In this paper the author describes the basic history of sketch recognition. It's correlation and deviance with the problem of speech recognition. The author here his work in sketch recognition as towards the creation of the 'magic paper' which is as intuitive to use as natural paper and yet it's able to understand what the user has drawn to give him a feel of 'intelligent paper'.

The author thinks that the problem is important even in front of some very good modeling tools because according to a study in cognitive science whose result is that people tend to be more creative and innovative when they are working with more natural utensils than a CAD system.

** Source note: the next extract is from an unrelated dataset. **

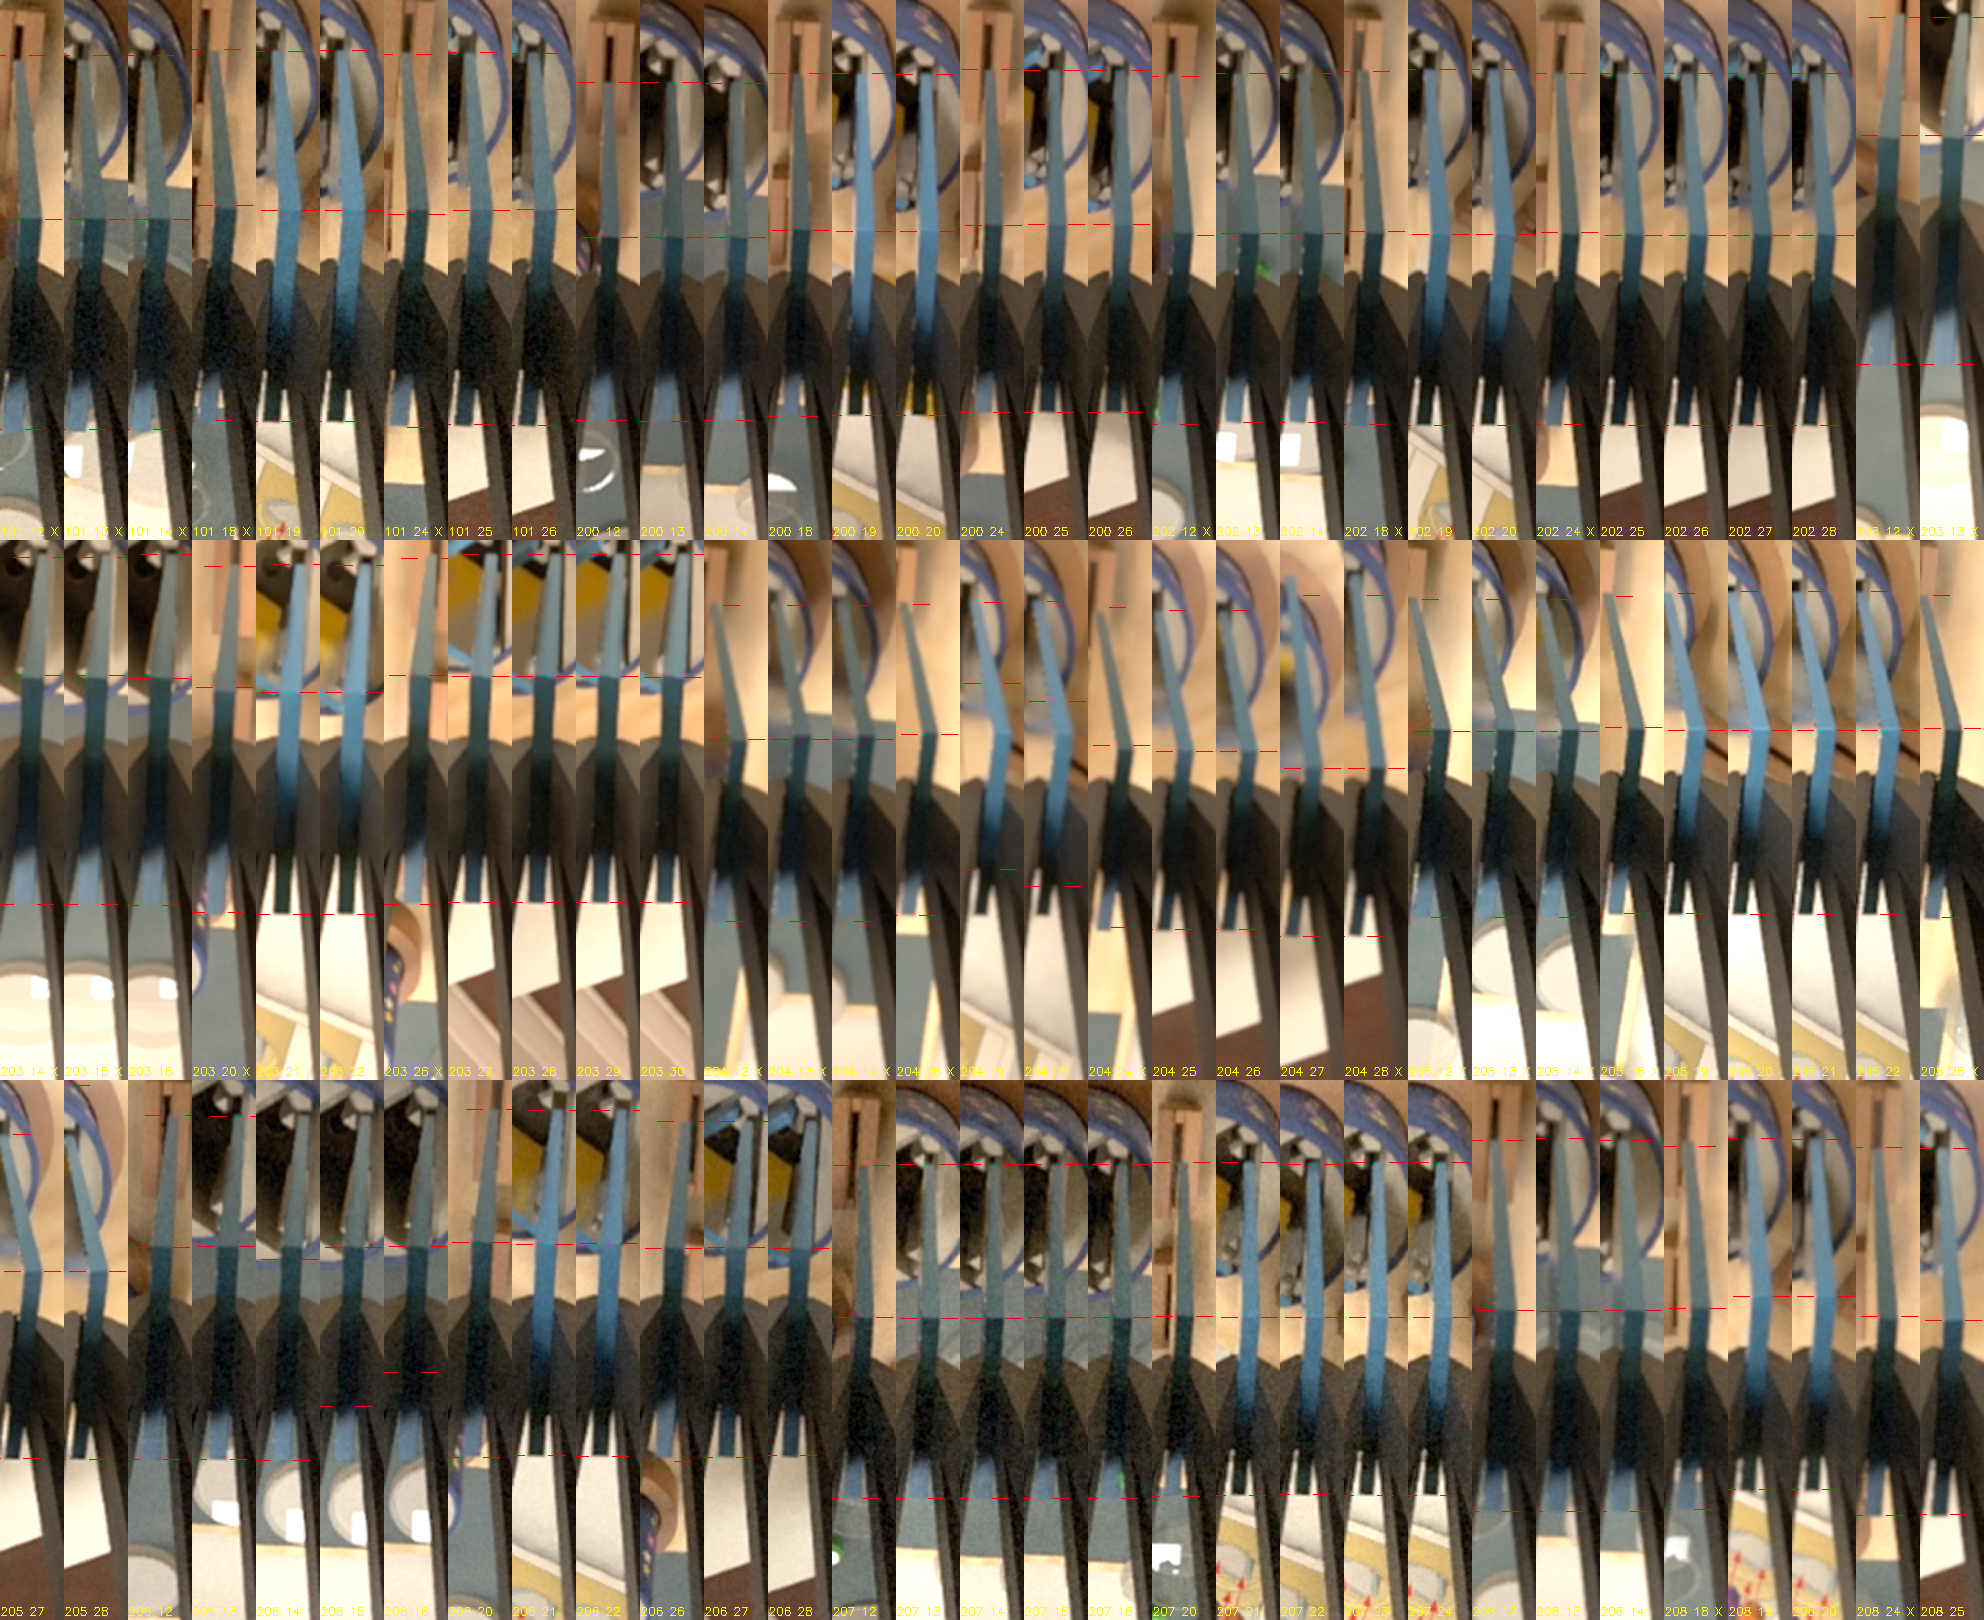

Author here discusses the difficulties in sketch recognition which are unique to the field or which are common among other fields such as speech recognition.

The author then tries to define a framework in understanding sketch which a popular LADDER system uses quite effectively.

Discussion

A light-weight discussion in the field of sketch recognition. It more sets a tone for research in the field of sketch recognition than any technicalities or innovations.

Interactive Learning of Structural Shape Descriptions from Automatically Generated Near-miss Examples

Comments

Akshay's Blog

Summary

This paper talks about an improvement in the LADDER system which is not related to the recognition of sketch but an improvement in the usability of the LADDER system. LADDER required users to provide shape descriptions for the sketch recognition. With a large vocabulary of constraints and shapes it becomes a difficult task for the user to write those description accurately.

When defining constraints either manually be developer or generated by the system. They can become over or under constrained resulting in false positives or false negatives. Here the author uses a near-miss strategy to help correct over and under constrained descriptions. For over constrained descriptions it removes a constraint and generates a shape which takes advantage of the removed constraint. The user than provides a feedback whether this shape is acceptable or not. Similarly for under-constrained descriptions it adds a constraint and generated a shape demonstrates the effect of the modification.

Discussion

A very useful feature added to the LADDER framework makes it more easier for the user to write the descriptions by visually seeing the possibilities and effect of constraints rather than to extensively think for each description and possibilities.

I think the near-miss strategy works by adding/removing one constraint. What happens if the description is under/over constrained by more than on constraint? Is the process iterative?